Arte. Performance. Intimidade. Como essas três palavras podem estar interligadas? É isso que Pendular, segundo filme da diretora Julia Murat e premiado na seção Panorama do Festival de Berlim, tenta de certa forma responder. Inspirado na performance de Marina Abramovic, Rest Energy, a produção procura explorar as relações e os comportamentos humanos, que como um pêndulo exigem equilíbrio. Este é o cerne da obra de Murat.

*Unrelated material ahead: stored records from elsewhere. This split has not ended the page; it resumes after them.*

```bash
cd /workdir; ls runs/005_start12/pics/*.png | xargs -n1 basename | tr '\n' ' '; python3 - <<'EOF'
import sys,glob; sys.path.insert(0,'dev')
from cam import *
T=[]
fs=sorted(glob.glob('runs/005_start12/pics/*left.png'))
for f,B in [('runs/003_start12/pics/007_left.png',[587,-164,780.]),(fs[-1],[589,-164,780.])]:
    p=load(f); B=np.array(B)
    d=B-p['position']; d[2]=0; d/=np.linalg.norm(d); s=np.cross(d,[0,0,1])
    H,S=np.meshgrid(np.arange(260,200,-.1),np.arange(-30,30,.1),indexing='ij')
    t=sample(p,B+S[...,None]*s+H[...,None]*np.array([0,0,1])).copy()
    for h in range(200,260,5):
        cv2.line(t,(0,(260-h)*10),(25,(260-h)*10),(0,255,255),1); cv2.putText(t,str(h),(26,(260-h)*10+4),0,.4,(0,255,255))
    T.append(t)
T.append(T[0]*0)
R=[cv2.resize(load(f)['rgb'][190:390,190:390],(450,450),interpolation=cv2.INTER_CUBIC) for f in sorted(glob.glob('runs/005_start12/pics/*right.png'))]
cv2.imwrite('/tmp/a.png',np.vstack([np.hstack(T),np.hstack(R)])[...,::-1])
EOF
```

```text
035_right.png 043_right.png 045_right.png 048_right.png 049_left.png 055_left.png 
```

Calcado em dois personagens, sem nomes. Apenas ele e ela – o escultor (Rodrigo Bolzan) e a bailarina (Raquel Karro) que moram em um loft num grande galpão de uma fábrica abandonada. Em alguns momentos, ela questiona a dois amigos se eles não acreditam ser loucura o casal morar ali, os dois fogem da resposta. Murat traz sempre os dois personagens dentro daquele espaço, apenas em uma cena os dois não são projetados dentro do loft. É interessante que embora seja a casa de dois artistas, desde o início somos apresentados a divisão clara que há entre eles. Ali é a sua vida, seu espaço de trabalho que pode ser até dividido, mas nunca invadido. Uma linha laranja separa até onde cada um deles pode ir em seu ambiente de trabalho, para que possam trabalhar juntos, observando-se, mas não ultrapassando seus limites.

Em certa ocasião do filme, ele relembra uma brincadeira de infância, a qual mais uma vez nos apresenta a ideia de limites. Sobre esse prisma é interessante notar o quanto limites estão ligadas a regiões fronteiriças e como isso pode afetar um relacionamento. Essa situação alimenta o conflito constante entre a sensação de liberdade pessoal e o respeito ao espaço alheio e Murat consegue transpor esse conceito com maestria, seja no relacionamento apresentado, a divisão de espaço e a própria concepção de arte impressa na projeção.

O casal anônimo se apresenta em espaços sem identificação, sem relação e sem história. Embora tragam o mundo externo para dentro de casa, por meio da partida de futebol, das apresentações dela, dos amigos e lembranças, o lugar transpõe a ideia de conflito, de desconforto, como uma zona de guerra burocraticamente dividida. O ambiente acaba por assimilar o conceito de Augé de não-lugar e conduz isso para dentro do relacionamento deles. Todas as lacunas deixadas pelo espaço não aproveitado e os conflitos separados pela linha laranja representam o estado do relacionamento deles.

Embora, os dois compartilhem uma vida juntos, há a constante sensação de como a linha separa seu ambiente de trabalho, também separa suas vidas. As fronteiras que eles escolheram demarcar para sua arte, também, os distanciam de sua própria realidade como um casal que resolveu juntar-se e dividir não apenas o loft, as contas, mas a vida e tudo o que ela carrega e ajunta na jornada. O limite entre liberdade e respeito ao espaço acaba sendo um obstáculo a entrega que o relacionamento exige, as motivações presentes no ato de doação emocional e física.

No pêndulo de um relacionamento, há a necessidade do estabelecimento de um nível de confiança e de vulnerabilidade inerente a qualquer relação com o mínimo risco de profundidade. Com poucos diálogos, Pendular fala por meio dos movimentos e do processo da arte que, bem mais do que o produto final, desperta e merece maior destaque ao se pensar no próprio estado da arte. Tanto a relação dele quanto a relação dela com a sua arte também evidencia a dicotomia exposta no relacionamento deles. Enquanto ela busca explorar o espaço que lhe pertence e tudo que está dentro dele para estimular sua projeção artística, como a criação da coreografia com duas cadeiras – a qual torna perceptível sua proposta como artista e a do filme – e quando busca um antigo colega para produzir movimento a partir do equilíbrio calcado no corpo, que lhe serve tanto de apoio quanto de confronto.

Já ele, sem apresentar nenhuma escultura a tempos, precisa de espaço, linhas, objetos das mais variadas matérias-primas, mesmo sem saber para onde está indo – como ele mesmo revela. E é nesta relação que percebemos que tanto a arte quanto a vida tem concepções e destinos diferentes para os dois e que isso inevitavelmente colabora para a crise que se instaura entre eles. Isto acaba sendo um dos pontos fracos no filme. Divido em capítulos, os dois últimos capítulos, quando fica nítido a divergência entre pensamentos e conceitos de vida de cada um, há pouca exploração do material em mãos do roteirista, preferindo entregar uma obra correta em detrimento de um crescimento dramático exponencial.

Pendular apresenta de forma singela como a relação entre duas pessoas precisa de equilíbrio entre confiança, vulnerabilidade e espaço. E quando esse equilíbrio falha, até onde se pode ir?